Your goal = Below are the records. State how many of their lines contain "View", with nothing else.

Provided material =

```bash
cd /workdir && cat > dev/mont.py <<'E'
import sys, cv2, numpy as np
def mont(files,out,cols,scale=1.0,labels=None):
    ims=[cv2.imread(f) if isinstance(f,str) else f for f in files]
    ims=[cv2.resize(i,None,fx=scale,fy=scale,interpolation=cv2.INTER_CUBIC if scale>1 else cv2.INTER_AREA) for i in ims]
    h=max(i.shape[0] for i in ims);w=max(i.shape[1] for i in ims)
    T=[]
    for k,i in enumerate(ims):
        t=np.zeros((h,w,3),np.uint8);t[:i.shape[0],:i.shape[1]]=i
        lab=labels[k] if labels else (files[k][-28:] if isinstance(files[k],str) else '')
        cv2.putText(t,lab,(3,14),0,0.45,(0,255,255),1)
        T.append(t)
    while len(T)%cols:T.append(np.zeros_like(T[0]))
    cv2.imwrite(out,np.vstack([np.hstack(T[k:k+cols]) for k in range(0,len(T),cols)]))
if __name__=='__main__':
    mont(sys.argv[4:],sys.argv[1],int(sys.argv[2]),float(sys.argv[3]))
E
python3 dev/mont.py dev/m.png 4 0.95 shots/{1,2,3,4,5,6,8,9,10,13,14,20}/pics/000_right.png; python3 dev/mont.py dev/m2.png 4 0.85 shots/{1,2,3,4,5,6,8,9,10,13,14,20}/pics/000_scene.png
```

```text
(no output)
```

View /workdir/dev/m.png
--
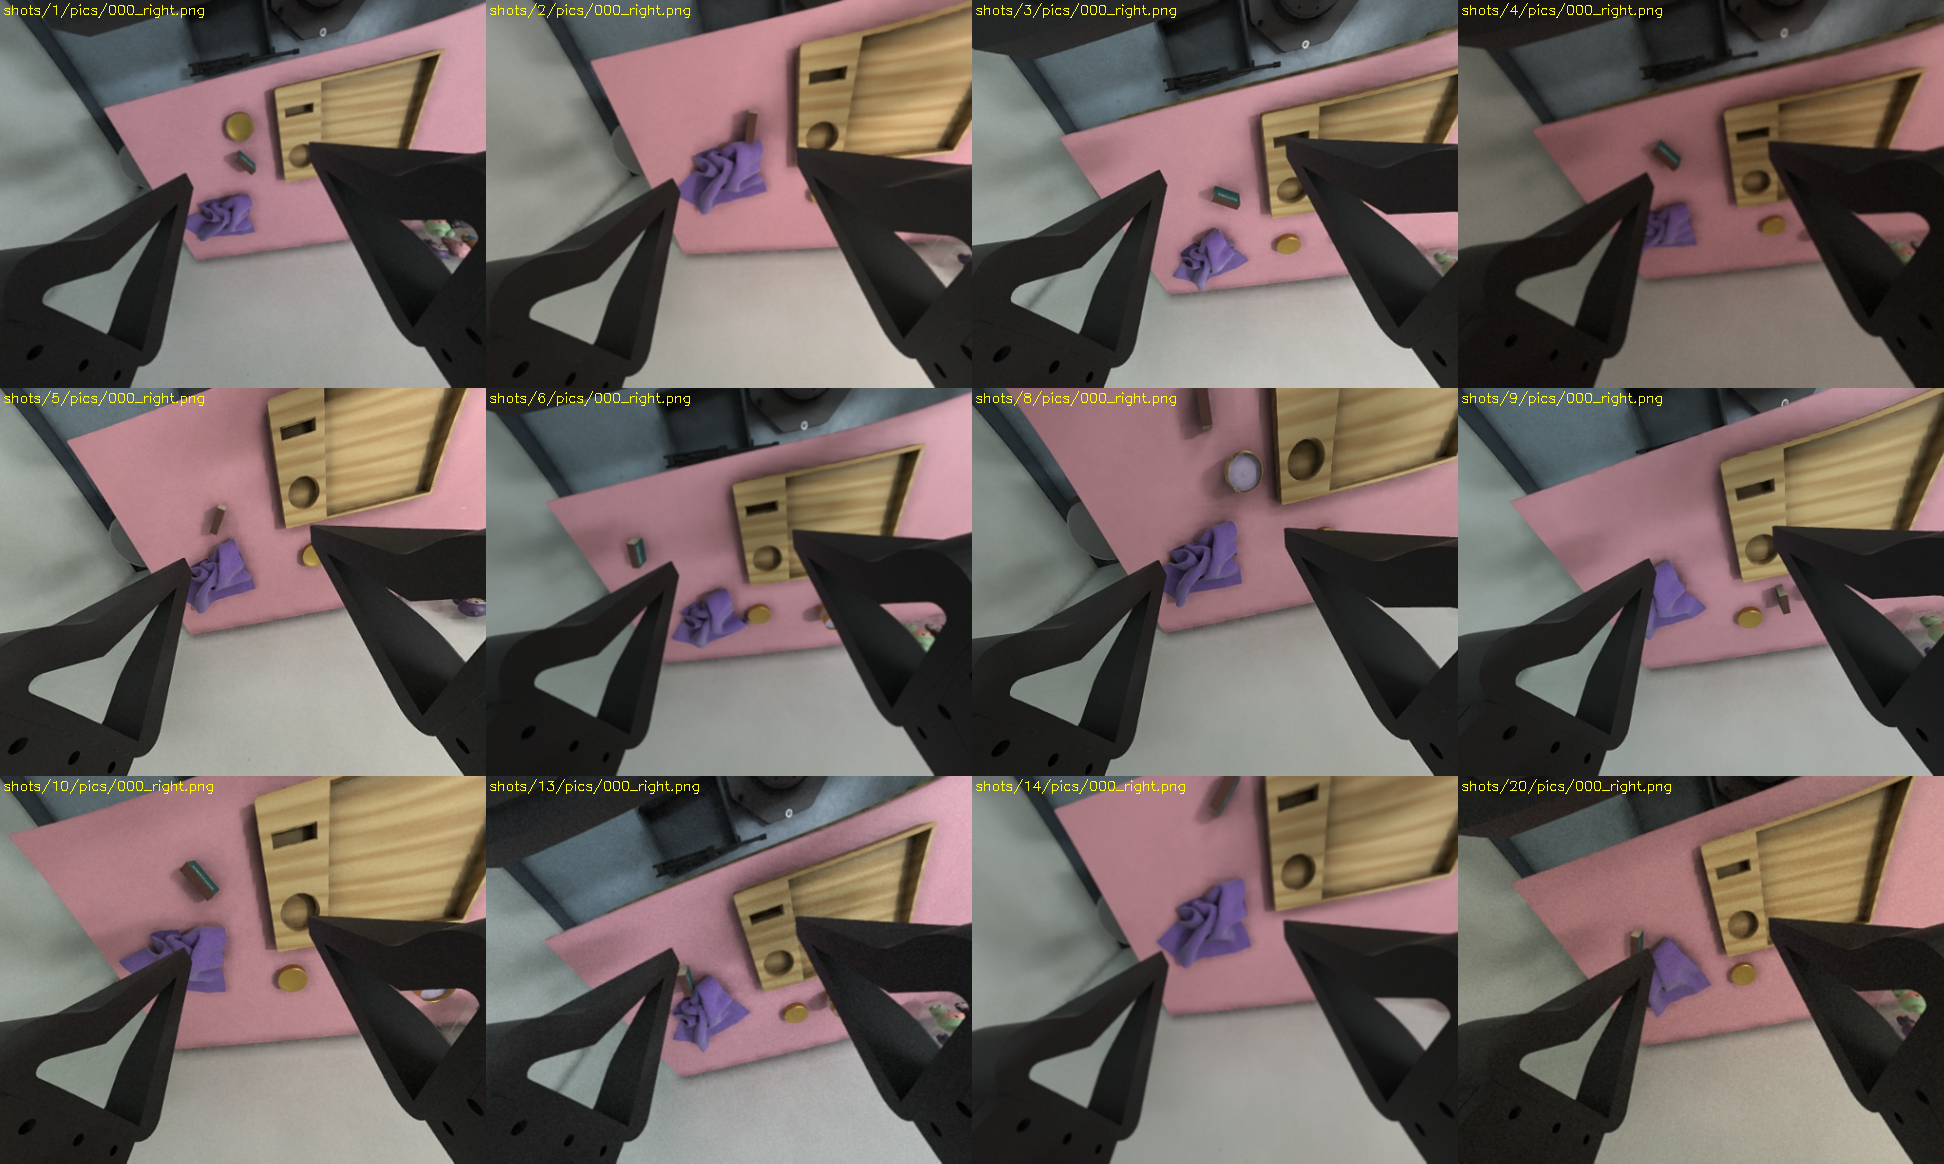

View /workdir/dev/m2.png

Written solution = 2